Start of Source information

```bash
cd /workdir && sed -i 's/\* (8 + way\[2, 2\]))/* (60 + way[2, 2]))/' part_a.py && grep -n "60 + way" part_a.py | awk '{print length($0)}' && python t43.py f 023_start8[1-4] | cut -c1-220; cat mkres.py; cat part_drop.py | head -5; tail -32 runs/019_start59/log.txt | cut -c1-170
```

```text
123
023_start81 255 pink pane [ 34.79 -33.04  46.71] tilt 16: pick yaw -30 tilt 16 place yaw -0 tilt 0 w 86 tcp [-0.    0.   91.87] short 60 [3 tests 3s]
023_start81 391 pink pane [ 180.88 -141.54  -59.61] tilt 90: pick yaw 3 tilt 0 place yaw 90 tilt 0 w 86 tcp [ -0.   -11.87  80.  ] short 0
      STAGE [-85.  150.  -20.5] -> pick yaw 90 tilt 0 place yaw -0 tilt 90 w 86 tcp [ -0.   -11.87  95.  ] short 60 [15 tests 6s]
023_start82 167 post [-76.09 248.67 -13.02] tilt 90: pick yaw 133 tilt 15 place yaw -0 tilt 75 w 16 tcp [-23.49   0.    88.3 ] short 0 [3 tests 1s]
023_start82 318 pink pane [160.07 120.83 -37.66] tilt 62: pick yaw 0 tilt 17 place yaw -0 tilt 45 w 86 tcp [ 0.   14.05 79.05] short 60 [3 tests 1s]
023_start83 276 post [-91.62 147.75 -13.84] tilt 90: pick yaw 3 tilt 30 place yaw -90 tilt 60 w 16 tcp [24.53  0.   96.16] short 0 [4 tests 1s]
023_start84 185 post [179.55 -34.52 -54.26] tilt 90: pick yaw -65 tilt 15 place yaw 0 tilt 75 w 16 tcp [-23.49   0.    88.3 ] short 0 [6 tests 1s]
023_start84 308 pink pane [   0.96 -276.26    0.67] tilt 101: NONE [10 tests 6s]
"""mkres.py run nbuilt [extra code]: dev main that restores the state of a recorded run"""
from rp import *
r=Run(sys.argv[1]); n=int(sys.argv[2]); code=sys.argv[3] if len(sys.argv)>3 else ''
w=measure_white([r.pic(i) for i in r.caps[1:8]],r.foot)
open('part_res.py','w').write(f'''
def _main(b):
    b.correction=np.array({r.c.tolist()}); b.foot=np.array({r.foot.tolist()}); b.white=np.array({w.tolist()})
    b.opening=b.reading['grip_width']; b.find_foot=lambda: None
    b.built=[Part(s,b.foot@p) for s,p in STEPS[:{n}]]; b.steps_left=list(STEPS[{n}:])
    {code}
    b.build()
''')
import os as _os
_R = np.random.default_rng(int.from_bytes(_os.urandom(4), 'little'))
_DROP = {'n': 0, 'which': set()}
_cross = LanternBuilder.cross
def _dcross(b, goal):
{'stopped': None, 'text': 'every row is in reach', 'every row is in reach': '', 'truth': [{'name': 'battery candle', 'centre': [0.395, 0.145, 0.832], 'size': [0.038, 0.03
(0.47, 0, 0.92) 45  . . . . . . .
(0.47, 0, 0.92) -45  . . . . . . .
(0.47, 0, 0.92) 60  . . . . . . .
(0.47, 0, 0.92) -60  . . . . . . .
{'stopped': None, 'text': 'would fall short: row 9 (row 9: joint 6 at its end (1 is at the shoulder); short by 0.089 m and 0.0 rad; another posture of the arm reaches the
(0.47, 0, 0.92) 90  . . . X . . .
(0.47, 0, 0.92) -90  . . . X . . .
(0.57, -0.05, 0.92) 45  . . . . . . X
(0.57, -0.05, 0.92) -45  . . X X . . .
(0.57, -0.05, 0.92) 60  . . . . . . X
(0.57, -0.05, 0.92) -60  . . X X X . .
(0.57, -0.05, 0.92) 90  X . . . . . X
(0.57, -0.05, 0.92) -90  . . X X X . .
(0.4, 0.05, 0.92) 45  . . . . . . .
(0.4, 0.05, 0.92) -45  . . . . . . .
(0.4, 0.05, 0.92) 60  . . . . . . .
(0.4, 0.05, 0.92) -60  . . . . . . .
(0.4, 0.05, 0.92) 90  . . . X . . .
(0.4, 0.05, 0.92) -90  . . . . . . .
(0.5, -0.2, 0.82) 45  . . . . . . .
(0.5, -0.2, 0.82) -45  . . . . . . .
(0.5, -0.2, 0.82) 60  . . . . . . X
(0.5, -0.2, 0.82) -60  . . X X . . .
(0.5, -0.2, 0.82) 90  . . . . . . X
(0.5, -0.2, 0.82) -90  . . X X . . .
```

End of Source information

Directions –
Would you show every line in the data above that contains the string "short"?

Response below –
023_start81 255 pink pane [ 34.79 -33.04  46.71] tilt 16: pick yaw -30 tilt 16 place yaw -0 tilt 0 w 86 tcp [-0.    0.   91.87] short 60 [3 tests 3s]
023_start81 391 pink pane [ 180.88 -141.54  -59.61] tilt 90: pick yaw 3 tilt 0 place yaw 90 tilt 0 w 86 tcp [ -0.   -11.87  80.  ] short 0
      STAGE [-85.  150.  -20.5] -> pick yaw 90 tilt 0 place yaw -0 tilt 90 w 86 tcp [ -0.   -11.87  95.  ] short 60 [15 tests 6s]
023_start82 167 post [-76.09 248.67 -13.02] tilt 90: pick yaw 133 tilt 15 place yaw -0 tilt 75 w 16 tcp [-23.49   0.    88.3 ] short 0 [3 tests 1s]
023_start82 318 pink pane [160.07 120.83 -37.66] tilt 62: pick yaw 0 tilt 17 place yaw -0 tilt 45 w 86 tcp [ 0.   14.05 79.05] short 60 [3 tests 1s]
023_start83 276 post [-91.62 147.75 -13.84] tilt 90: pick yaw 3 tilt 30 place yaw -90 tilt 60 w 16 tcp [24.53  0.   96.16] short 0 [4 tests 1s]
023_start84 185 post [179.55 -34.52 -54.26] tilt 90: pick yaw -65 tilt 15 place yaw 0 tilt 75 w 16 tcp [-23.49   0.    88.3 ] short 0 [6 tests 1s]
{'stopped': None, 'text': 'would fall short: row 9 (row 9: joint 6 at its end (1 is at the shoulder); short by 0.089 m and 0.0 rad; another posture of the arm reaches the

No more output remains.